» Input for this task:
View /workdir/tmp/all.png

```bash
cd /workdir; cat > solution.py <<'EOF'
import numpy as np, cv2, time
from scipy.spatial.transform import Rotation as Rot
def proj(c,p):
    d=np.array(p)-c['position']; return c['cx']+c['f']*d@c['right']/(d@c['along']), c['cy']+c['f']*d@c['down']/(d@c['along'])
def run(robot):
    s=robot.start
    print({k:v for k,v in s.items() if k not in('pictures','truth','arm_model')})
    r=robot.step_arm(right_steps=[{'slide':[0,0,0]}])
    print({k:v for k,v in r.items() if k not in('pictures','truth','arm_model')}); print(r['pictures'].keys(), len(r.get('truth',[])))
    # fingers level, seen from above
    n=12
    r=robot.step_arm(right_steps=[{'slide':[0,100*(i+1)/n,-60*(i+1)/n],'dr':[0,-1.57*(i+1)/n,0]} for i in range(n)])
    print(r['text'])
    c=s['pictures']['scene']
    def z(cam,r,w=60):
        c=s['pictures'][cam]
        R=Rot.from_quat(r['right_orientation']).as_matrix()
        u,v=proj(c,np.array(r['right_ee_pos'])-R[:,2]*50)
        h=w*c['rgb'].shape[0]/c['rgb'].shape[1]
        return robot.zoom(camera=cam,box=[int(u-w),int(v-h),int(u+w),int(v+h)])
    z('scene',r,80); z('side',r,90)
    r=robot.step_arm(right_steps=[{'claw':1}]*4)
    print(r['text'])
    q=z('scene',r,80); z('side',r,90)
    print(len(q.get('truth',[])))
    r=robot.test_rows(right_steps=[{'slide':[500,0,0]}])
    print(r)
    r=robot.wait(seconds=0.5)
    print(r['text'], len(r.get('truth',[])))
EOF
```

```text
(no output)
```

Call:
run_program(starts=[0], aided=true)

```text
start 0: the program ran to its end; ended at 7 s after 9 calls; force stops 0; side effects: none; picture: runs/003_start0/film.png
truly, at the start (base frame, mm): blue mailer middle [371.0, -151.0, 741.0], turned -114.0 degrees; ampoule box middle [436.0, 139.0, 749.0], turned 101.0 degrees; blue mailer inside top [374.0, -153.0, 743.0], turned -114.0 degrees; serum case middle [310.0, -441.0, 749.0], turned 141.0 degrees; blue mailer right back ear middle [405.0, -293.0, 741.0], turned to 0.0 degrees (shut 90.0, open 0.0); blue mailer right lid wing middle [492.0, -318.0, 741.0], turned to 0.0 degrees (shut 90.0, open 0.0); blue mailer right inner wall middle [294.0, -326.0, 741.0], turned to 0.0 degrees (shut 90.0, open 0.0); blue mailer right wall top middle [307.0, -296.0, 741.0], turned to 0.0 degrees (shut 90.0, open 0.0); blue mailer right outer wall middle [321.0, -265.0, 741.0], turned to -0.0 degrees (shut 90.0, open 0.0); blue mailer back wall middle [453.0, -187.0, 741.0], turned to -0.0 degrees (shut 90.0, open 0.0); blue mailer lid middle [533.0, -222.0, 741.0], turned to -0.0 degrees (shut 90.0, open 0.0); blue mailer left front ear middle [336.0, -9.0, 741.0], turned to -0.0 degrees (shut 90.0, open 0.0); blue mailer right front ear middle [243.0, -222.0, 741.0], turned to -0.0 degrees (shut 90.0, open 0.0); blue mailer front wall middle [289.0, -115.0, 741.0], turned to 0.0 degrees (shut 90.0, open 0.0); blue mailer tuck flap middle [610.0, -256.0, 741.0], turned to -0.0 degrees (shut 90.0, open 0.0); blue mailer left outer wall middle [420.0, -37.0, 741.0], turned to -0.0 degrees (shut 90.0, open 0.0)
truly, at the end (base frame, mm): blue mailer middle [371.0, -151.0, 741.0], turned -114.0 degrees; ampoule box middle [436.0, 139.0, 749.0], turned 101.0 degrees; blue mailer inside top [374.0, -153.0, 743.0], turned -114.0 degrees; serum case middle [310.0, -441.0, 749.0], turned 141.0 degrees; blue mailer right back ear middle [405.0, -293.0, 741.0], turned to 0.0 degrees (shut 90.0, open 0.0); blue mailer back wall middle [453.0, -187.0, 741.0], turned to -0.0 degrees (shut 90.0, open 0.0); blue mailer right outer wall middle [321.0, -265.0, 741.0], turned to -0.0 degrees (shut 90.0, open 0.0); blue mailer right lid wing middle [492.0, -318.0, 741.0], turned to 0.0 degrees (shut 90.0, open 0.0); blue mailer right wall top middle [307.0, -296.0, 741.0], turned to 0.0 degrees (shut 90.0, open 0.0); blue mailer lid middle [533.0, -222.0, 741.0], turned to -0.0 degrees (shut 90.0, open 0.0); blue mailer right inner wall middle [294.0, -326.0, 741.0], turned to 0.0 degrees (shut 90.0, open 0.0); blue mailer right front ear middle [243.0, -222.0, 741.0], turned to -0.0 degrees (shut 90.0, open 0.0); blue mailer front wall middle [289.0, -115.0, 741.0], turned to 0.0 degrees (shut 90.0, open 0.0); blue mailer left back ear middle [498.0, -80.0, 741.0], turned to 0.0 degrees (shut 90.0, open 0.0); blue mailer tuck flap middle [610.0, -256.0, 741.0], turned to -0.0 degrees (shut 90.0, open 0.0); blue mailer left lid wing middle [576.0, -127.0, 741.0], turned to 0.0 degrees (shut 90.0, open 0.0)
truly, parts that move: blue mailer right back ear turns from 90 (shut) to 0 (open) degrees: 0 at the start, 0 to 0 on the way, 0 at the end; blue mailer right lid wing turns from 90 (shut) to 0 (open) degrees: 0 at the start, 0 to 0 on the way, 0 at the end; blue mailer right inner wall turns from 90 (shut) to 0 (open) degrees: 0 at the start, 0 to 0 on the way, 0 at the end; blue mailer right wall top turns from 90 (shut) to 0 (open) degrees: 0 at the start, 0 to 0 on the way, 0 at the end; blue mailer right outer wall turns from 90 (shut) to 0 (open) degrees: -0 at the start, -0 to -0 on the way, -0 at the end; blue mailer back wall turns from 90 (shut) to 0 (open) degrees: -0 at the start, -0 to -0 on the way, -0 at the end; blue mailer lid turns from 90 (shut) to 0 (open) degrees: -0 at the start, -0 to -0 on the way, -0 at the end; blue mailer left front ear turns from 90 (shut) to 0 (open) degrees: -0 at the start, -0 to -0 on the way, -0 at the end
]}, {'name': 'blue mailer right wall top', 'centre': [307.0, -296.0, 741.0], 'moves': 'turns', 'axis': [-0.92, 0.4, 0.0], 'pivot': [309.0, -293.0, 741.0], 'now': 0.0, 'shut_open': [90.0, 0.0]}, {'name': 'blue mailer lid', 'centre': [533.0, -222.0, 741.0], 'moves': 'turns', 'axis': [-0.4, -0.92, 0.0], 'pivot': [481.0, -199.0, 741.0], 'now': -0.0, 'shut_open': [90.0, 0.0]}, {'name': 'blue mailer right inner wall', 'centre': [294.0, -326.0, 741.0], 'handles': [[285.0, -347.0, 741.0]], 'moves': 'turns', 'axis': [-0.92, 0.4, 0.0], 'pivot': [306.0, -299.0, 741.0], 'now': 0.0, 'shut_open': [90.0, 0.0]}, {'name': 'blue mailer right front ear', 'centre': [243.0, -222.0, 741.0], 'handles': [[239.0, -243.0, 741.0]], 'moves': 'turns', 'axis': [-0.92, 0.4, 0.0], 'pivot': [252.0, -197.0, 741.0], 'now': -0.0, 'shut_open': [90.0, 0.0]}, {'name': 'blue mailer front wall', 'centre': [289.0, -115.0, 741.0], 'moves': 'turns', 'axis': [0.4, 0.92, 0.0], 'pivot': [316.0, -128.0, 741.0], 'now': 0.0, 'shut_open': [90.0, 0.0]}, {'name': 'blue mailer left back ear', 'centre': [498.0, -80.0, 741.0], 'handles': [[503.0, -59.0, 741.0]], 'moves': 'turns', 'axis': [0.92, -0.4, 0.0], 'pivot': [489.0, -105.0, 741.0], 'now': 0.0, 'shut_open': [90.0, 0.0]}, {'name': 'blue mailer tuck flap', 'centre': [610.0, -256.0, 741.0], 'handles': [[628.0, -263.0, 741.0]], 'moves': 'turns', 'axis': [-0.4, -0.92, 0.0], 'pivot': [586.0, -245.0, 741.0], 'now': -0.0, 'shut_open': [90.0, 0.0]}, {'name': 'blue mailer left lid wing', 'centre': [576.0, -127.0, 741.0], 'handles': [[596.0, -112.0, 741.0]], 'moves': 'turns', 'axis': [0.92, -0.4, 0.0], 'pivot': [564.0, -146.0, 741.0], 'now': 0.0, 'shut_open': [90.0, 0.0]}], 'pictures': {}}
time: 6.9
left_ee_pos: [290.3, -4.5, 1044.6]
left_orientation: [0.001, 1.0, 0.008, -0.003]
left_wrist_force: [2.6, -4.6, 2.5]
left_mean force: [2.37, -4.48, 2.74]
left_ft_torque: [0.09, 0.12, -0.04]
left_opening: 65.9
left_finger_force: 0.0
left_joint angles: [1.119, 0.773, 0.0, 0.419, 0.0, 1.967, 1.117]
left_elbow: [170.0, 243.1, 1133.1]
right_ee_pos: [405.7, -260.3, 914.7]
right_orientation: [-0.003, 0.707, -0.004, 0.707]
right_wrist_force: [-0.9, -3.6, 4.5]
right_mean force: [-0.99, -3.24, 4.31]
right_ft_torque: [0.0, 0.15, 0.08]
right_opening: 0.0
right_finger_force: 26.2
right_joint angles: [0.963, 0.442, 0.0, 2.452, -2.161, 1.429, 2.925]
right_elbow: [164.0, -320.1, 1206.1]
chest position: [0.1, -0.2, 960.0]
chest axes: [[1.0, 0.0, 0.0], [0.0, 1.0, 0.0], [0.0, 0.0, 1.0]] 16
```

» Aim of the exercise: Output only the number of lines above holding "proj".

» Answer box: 2